DJ
Dorothea Lange: Disc used in corn fields in California.
It is drawn by seven horses. Tulare County, California (1938)
" … seems to be looking out for me."
My internal dialogue occurs on several seemingly concurrent channels, like SiriusXM Satellite Radio, which features dozens of channels, each carrying a specific type of program. I frequently listen to their Broadway channel, for instance, where I can usually access some big production numbers that lift my spirits, and their Sinatra channel, which plays The American Songbook. I mention this because my internal dialogue is not exclusively comprised of verbal interaction but also sometimes includes music, often with lyrics and sometimes without. Like with my Ruminating that I described in a recent story, my internal dialogue serves up more than conversation.
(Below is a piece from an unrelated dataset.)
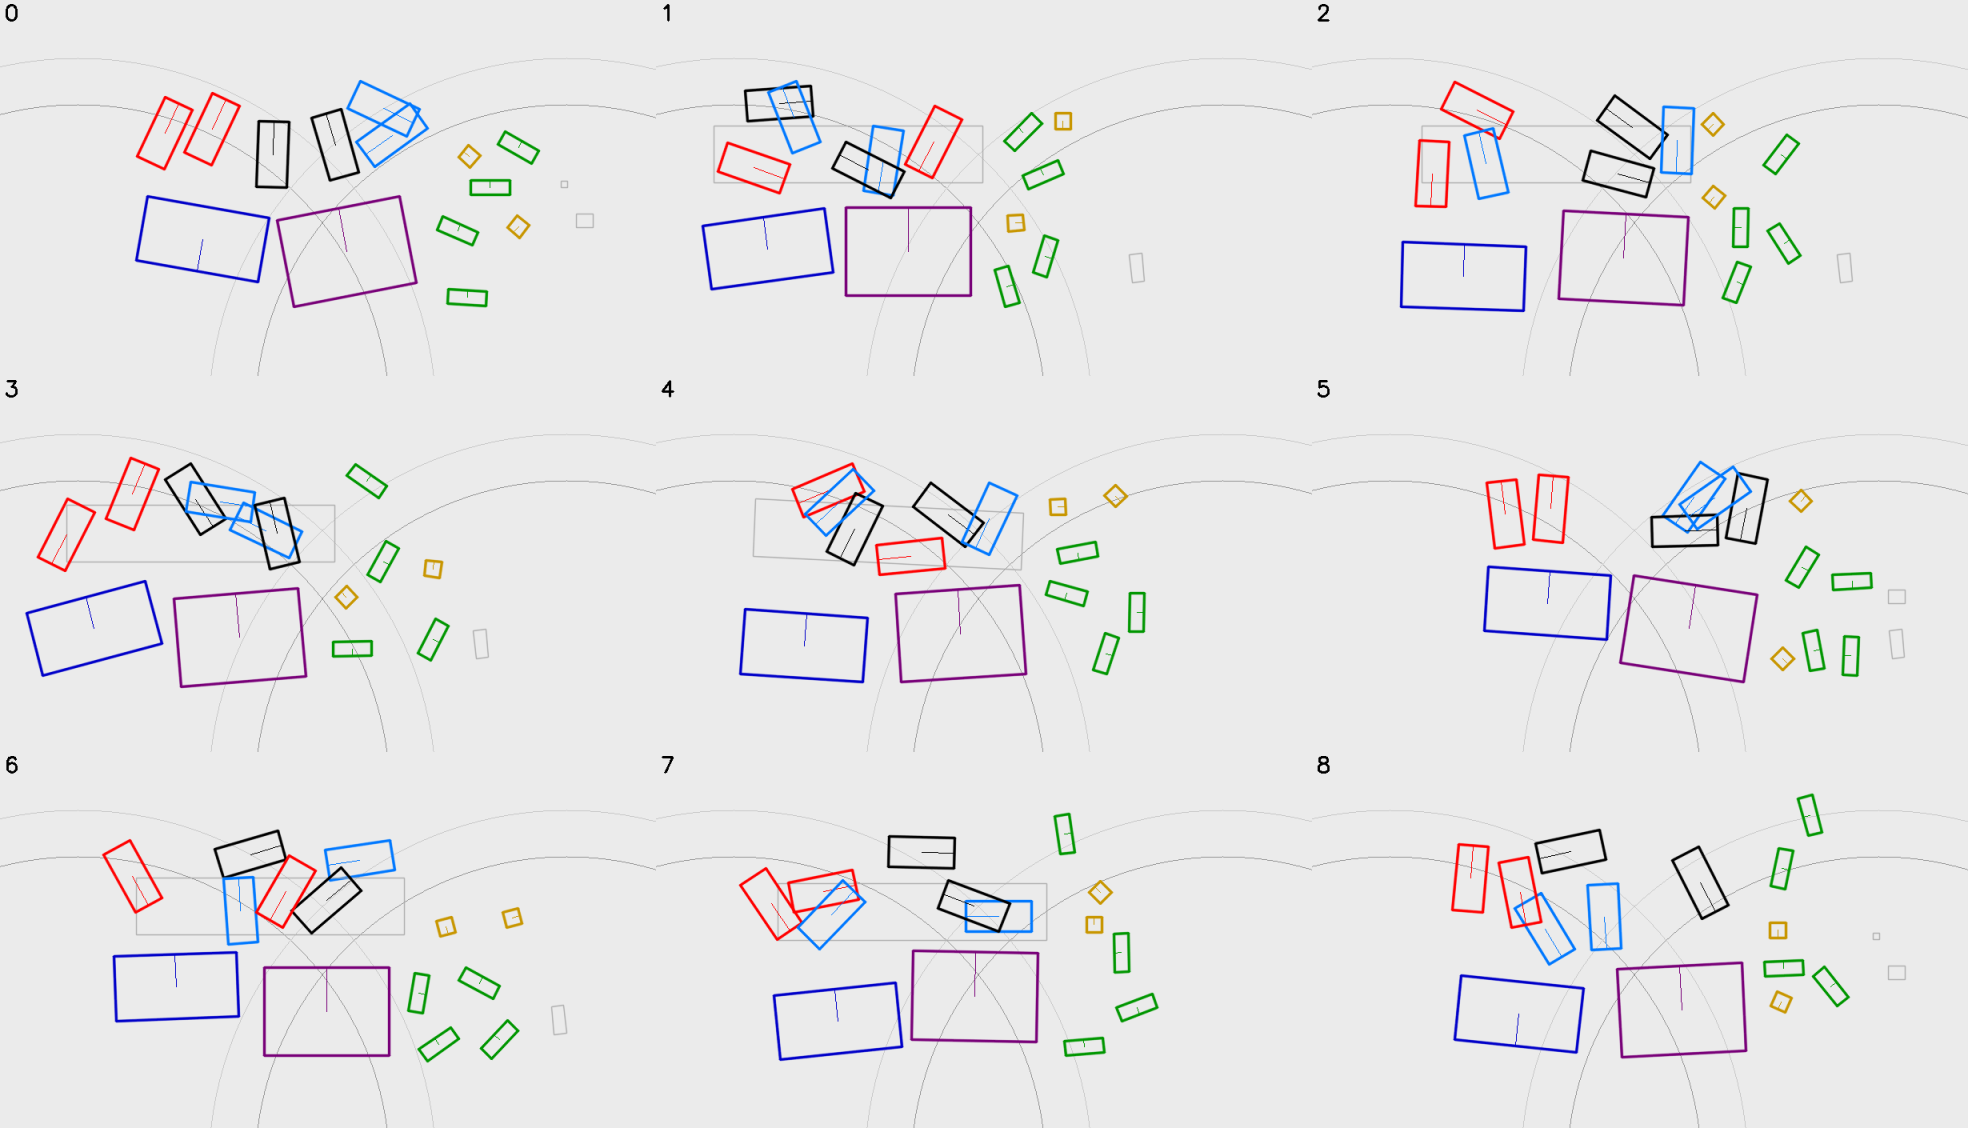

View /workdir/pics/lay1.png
The musical channels fascinate me. They can be as entertaining as listening in to a physical broadcast and often carry much more meaning. Because my iAlogue music appears situationally, it often carries meaning beyond whatever the misremembered lyrics carry. It sometimes holds clues about what I'm doing when I don't think I'm doing very much of anything. For instance, I might catch myself ouging that old Jerome Kern and lyricist Otto Harbach tune Smoke Gets In Your Eyes which features the line, "When a lovely flame dies, Smoke Gets In Your Eyes." It's describing sadness. I might notice at that moment that I feel sad, too, but I hadn't noticed until that tune came floating into the foreground. These tunes tend to clue me in.
Music carries much symbolic meaning, aching for active interpretation. I find it alluring and cannot seem just to Let It Be. I feel compelled to follow its siren call and often find some informative meaning lurking just within some snippet of a half-remembered lyric. Often, these tunes provide my cadence, as if a drummer was setting my pace. Even when I'm not walking, the rhythm of my work seems easily influenced by some tune playing in close background in my iOlogue space. I rarely remember the entire lyric and often misremember even the part I hear playing in my head. However, the misremember usually carries some underlying symbolic meaning, twisting the original story into something better fitting the current conditions.
It seems I hold a DJ somewhere inside me, spinning platters expressly for my enlightenment. The DJ sometimes even plays songs that haven't been written yet, snippets of melody and lyrics that I, with some focused effort, have turned into tunes I claimed I wrote. That claim can only prove true if I accept that I and not some external spirit spin the platters in my head. I never knew how I knew enough to choose the perfect song to interpret into valuable, deeper meaning in some significant moment, but I somehow knew.
Part of the magic of iAlogue might lie in the fact that it doesn't seem to rely upon knowing to work. It helps discover but independent of anybody knowing and then sharing. It serves up symbolic signals that, when mindfully combined with situations, elicit significant insights. This occurs without volition or permission. I do not need to call upon it to inform me. I usually have no clue beforehand that I'm not fully clued in until I decode the symbolic message and understand. This facility seems reliable, though I never know when it's not there and not working. When I need inspiration or information, it serves something. That DJ seems always to be looking out for me.